Hegseth became a director of the conservative advocacy group Vets for Freedom (VFF) around 2006 and rose to lead the organization by 2007. He left VFF in 2012 to run for the U.S. Senate in Minnesota, leaving behind a legacy of mismanagement and “enormous debt,” according to reporting by The New Yorker. His senatorial bid was unsuccessful, and Hegseth volunteered for a tour in Afghanistan.

While at VFF, Hegseth enrolled at Harvard University to pursue his master’s in public policy, graduating in 2011. He has since spoken out about his alma mater and vowed to send back his diploma, saying Harvard should be renamed “critical theory university.”

“I hope this is a statement that as conservatives and patriots, if we love this country, we can’t keep sending our kids and elevating them to universities that are poisoning their mind,” he said on Fox News in 2022.

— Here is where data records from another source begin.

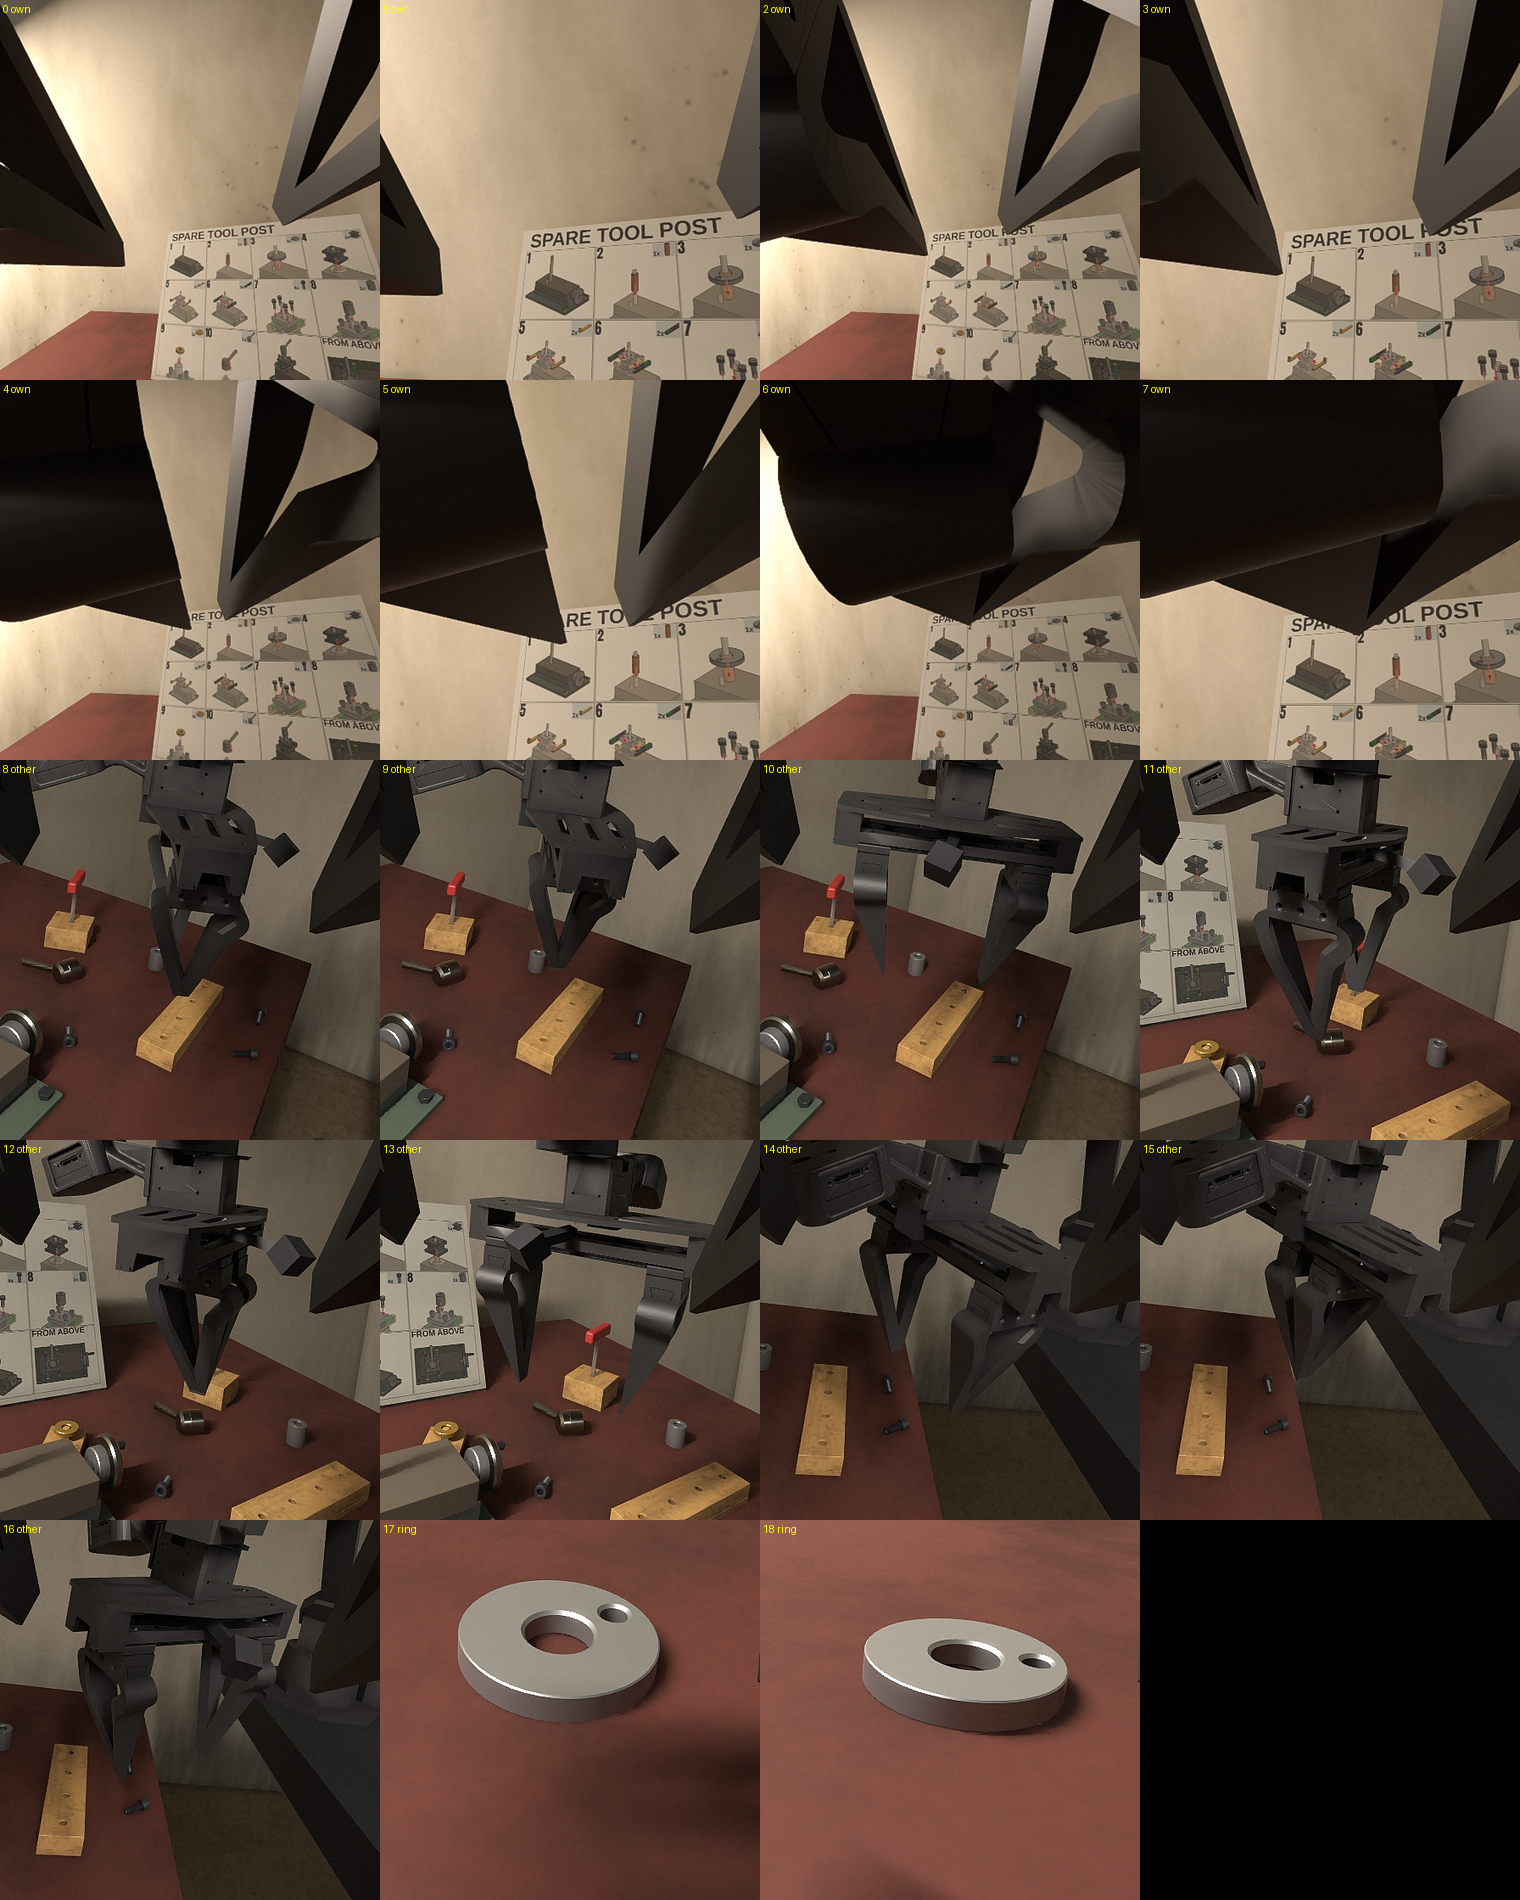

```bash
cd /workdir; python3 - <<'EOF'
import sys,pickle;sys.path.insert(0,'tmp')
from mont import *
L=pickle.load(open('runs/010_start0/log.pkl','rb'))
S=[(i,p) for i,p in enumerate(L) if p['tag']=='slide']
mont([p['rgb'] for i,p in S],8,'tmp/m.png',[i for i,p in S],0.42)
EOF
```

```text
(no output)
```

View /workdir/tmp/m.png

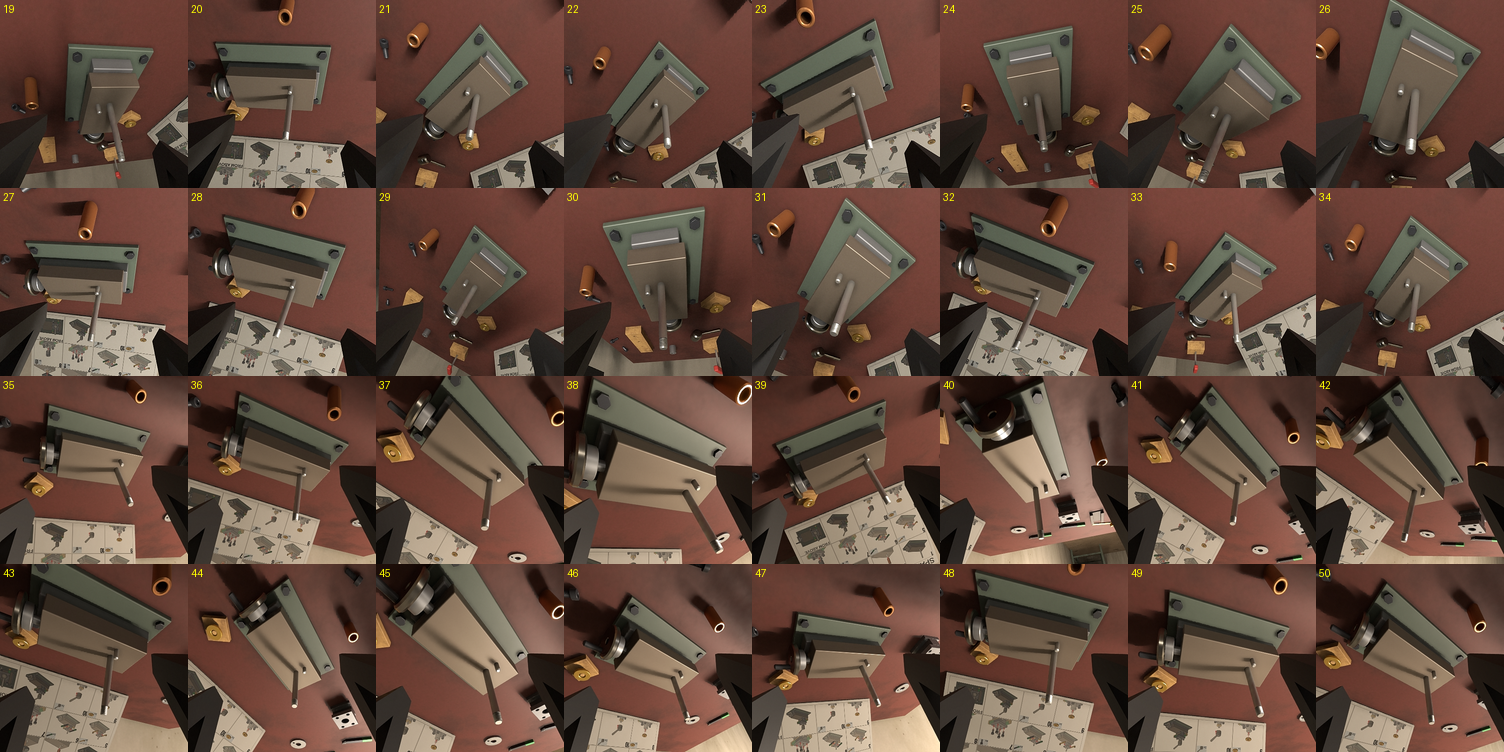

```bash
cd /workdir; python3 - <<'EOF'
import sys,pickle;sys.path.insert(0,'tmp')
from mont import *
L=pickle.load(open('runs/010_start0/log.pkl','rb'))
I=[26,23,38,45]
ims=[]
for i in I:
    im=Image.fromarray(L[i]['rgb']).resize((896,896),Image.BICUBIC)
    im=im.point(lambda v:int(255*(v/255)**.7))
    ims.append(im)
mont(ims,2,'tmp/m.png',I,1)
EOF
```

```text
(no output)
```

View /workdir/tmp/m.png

He added: “And I may have survived it, and thank goodness, but a lot of kids go there and buy into ‘critical theory university,’ and that’s how we get future leaders … who see America as an evil place. And Harvard is a factory for that kind of thinking.”

In 2014, Hegseth joined Fox News as a contributor and served as CEO of Concerned Veterans for America, a conservative-funded organization that advocates privatizing the Veterans Health Administration, leaving in 2016.

Hegseth was named the official co-host of “Fox & Friends Weekend” in 2017. He continued in that position until his nomination for secretary of defense in 2024.

Taking on DEI at the DoD

On Jan. 24, 2025, JD Vance cast the tie-breaking vote to confirm Pete Hegseth as secretary of defense. Three Republicans and 47 Democratic senators voted against Hegseth’s nomination, leading the vice president to vote on a cabinet nominee for only the second time in U.S. history.

Hegseth’s nomination and tenure as secretary of defense have been mired in controversy. Five days after being confirmed, Hegseth sent a memo stressing that “diversity, equity, and inclusion (DEI) policies … are incompatible with the values of the [Department of Defense].”

The memo also directs the Department of Defense (DoD), including military academies, to eliminate DEI offices and curriculum. It also mandates that they teach “that America and its founding documents remain the most powerful force for good in human history.”

The Trump administration’s executive order targeting DEI has resulted in a purge of nearly 400 books from the U.S. Naval Academy library, and West Point has disbanded several student clubs, including the Society of Women Engineers Club, the National Society of Black Engineers Club, and Spectrum, an LGBTQ+ pride group.